There is a stark contrast between gender ideology approaches that contain the idea that we each have a gender identity that must be matched by medication and surgery to align with the patient’s wishes and the evidence-based reviews that are identifying serious harms.
Discussion
The most robust evidence about puberty blockers, and also the most recent, is contained in the independent reviews of gender medicine that have come out against rushing to medicine to suppress puberty in favour of exploration and a cautious approach. The GIDs approach was an experiment that was never completed or reported on and where the publishing that did occur was incomplete and ridden with omissions and errors. Nonetheless it was reported in the media as a success and was embedded as standard practice. However in contrast to the RANZCP and CATA, neither the Ministry of Health, New Zealand health and mental health practitioners, nor PATHA have responded to these important developments overseas.

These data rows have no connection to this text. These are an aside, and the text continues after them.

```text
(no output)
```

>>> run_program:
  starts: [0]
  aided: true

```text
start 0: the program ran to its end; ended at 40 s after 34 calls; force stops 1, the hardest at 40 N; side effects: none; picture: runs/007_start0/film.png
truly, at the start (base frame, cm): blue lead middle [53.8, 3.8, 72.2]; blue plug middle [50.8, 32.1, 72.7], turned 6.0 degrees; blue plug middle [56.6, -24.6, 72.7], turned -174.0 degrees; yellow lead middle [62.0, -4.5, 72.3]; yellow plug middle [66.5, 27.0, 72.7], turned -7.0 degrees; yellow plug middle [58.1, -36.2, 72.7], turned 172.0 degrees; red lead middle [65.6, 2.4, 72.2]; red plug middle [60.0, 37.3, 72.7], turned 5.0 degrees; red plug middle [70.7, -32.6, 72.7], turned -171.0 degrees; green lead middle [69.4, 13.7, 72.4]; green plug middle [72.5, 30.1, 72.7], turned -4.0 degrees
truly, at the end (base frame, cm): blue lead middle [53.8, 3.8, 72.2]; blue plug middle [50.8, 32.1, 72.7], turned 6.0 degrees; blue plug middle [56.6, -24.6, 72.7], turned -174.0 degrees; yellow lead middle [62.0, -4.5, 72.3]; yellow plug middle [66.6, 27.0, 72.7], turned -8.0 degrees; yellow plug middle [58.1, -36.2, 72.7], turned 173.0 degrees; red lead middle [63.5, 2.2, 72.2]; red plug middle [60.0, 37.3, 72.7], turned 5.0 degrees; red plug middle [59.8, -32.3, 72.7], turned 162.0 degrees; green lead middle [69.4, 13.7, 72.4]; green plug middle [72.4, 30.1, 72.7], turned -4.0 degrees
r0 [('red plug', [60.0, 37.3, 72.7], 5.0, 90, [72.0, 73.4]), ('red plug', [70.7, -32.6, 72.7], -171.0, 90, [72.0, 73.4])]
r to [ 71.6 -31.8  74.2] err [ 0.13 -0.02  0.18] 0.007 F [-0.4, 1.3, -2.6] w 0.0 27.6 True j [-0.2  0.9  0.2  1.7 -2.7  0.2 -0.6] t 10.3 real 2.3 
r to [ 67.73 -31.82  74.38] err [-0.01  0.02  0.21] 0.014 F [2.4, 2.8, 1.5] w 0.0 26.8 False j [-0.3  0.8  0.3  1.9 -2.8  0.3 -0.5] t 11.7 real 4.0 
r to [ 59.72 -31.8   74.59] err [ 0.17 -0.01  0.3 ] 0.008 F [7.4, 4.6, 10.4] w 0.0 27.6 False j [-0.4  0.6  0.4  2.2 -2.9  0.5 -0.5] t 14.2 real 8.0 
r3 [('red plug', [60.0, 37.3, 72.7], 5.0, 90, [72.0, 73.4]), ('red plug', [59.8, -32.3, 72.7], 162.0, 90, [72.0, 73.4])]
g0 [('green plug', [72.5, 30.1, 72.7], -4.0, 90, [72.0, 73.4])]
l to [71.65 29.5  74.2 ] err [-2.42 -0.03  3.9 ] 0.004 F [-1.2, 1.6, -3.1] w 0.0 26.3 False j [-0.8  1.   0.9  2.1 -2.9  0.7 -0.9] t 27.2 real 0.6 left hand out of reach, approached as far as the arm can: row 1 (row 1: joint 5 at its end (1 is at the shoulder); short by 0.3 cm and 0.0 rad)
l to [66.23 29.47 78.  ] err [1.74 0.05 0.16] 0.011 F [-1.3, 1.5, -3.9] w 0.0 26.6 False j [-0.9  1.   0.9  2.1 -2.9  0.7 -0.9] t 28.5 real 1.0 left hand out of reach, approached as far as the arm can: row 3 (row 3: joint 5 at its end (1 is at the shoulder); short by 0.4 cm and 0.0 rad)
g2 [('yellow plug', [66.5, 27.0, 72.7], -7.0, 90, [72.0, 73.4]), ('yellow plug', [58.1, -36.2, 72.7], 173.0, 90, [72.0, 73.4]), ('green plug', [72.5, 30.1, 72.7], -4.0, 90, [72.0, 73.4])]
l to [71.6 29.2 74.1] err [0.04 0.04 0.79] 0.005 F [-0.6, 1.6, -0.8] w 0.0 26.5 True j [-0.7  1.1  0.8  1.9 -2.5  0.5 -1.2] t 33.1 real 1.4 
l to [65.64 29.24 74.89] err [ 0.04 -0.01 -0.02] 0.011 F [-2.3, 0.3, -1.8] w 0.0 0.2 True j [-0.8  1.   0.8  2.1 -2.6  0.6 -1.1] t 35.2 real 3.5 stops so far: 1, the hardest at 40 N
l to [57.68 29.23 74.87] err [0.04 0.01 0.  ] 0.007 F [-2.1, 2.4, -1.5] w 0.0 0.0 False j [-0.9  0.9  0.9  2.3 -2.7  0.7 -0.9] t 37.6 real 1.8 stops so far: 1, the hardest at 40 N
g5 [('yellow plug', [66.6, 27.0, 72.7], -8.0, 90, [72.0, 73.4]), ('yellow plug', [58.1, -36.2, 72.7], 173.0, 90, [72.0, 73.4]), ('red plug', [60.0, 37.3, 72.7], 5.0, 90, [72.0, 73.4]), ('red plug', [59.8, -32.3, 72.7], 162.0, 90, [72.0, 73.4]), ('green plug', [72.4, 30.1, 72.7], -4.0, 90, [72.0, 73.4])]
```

Child and youth gender medicine in New Zealand involves the same experimental treatments that were being used at GIDS but they are still regarded as being safe and reversible. The serious harms that are caused by puberty blockers, and the overdiagnosis have not yet raised alarm bells. Adult transgender people have participated in the bedding in of affirmative policies for gender questioning children and youths, even though most children would have desisted without treatment. The available data shows that children may be being medicated in New Zealand, more readily than in England, both as a proportion of referrals and as a proportion of population. The affirmative approach taken in NZ law, policy and professional guidelines means that overshadowing effects can neither be identified, nor overcome without the professionals involved potentially risking professional or legal censure.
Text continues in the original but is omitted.